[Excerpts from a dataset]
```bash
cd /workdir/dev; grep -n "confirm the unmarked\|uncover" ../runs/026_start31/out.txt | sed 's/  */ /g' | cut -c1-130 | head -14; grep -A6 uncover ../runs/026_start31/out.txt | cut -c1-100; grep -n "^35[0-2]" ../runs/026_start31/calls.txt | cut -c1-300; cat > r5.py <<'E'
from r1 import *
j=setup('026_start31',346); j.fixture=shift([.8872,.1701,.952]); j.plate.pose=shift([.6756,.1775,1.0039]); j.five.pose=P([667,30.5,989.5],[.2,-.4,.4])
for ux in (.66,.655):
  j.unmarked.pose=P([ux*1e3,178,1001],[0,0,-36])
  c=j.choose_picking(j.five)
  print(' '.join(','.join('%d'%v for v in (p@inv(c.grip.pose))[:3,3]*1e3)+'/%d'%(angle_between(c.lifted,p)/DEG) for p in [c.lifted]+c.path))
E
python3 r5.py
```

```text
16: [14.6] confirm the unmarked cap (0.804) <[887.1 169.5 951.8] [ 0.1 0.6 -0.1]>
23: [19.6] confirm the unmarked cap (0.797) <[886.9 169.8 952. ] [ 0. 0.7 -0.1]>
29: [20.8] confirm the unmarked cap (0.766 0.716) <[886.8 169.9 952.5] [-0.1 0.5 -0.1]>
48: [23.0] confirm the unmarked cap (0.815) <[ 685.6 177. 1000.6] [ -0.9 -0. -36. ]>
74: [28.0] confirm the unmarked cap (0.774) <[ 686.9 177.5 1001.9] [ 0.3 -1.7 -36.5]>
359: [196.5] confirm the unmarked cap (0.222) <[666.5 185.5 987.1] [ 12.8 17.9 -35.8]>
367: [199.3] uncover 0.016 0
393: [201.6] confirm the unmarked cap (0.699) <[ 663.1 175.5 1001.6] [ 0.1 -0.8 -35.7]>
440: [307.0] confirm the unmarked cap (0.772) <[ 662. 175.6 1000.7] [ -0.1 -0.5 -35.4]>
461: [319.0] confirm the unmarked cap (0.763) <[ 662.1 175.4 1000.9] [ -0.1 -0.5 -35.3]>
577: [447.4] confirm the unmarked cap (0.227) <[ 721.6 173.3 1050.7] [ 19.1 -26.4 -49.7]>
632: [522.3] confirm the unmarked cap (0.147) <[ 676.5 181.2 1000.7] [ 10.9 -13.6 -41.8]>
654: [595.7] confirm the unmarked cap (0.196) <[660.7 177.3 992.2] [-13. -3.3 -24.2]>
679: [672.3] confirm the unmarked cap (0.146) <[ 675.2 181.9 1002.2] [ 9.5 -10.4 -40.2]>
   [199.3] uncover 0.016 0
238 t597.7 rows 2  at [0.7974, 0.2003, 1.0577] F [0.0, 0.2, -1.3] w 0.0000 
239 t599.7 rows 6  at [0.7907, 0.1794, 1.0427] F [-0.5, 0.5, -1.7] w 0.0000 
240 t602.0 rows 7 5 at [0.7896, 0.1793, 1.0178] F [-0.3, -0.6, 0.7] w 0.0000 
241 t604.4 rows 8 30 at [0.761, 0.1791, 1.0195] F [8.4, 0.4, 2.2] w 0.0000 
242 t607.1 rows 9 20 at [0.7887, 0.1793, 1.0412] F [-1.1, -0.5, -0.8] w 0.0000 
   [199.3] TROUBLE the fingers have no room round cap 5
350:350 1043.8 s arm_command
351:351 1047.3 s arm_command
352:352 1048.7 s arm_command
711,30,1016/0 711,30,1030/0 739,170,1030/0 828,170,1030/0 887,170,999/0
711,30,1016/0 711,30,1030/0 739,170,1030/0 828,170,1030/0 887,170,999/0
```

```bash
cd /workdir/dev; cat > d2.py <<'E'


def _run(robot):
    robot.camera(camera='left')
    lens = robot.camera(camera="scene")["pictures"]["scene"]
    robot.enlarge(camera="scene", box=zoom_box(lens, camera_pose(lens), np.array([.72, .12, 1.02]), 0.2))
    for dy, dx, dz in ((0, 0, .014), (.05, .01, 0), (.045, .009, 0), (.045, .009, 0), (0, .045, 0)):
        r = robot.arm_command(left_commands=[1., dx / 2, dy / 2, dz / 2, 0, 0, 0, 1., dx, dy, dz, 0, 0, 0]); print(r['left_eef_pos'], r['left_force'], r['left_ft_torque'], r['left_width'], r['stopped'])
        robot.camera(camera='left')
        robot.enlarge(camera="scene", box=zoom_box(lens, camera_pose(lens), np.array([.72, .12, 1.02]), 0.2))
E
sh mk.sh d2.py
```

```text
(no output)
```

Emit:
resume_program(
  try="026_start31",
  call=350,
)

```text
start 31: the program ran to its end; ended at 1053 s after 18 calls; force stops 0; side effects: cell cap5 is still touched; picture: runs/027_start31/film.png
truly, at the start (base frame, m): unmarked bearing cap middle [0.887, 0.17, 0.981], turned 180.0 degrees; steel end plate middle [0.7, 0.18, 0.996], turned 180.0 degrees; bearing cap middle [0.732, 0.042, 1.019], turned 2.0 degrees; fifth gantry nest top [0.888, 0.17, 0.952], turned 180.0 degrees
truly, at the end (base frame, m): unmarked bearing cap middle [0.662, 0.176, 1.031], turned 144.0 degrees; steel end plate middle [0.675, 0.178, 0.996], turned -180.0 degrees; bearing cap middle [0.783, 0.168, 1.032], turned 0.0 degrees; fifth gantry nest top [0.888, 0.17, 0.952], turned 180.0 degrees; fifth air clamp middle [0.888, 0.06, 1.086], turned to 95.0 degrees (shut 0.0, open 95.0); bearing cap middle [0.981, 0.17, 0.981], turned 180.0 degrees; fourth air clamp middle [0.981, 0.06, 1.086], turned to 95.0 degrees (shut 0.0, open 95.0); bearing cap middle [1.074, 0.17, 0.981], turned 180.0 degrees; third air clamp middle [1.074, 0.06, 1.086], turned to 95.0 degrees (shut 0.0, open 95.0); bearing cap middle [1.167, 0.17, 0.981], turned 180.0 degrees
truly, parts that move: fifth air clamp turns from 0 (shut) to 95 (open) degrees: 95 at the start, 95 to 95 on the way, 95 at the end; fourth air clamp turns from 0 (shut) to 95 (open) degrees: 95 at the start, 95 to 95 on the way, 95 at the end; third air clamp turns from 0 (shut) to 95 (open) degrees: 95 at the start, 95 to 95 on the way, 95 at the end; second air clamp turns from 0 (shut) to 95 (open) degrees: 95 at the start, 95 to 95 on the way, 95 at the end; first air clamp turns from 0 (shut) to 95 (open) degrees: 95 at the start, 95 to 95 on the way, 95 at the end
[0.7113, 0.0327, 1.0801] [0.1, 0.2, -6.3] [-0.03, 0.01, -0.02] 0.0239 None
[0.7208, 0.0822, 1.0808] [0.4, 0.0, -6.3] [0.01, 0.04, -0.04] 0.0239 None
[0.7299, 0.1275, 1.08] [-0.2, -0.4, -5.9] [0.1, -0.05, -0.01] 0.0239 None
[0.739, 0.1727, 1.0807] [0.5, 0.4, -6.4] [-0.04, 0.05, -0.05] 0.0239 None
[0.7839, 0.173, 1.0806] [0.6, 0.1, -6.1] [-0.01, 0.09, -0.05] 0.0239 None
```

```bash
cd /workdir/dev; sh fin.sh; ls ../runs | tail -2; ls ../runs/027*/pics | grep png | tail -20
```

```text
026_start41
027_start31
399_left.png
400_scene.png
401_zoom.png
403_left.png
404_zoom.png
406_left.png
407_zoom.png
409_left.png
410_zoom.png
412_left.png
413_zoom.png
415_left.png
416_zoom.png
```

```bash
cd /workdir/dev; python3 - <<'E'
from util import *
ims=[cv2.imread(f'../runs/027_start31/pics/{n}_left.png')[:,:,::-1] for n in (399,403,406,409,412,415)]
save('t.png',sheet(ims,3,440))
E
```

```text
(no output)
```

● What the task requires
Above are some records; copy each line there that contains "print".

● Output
  print(' '.join(','.join('%d'%v for v in (p@inv(c.grip.pose))[:3,3]*1e3)+'/%d'%(angle_between(c.lifted,p)/DEG) for p in [c.lifted]+c.path))
        r = robot.arm_command(left_commands=[1., dx / 2, dy / 2, dz / 2, 0, 0, 0, 1., dx, dy, dz, 0, 0, 0]); print(r['left_eef_pos'], r['left_force'], r['left_ft_torque'], r['left_width'], r['stopped'])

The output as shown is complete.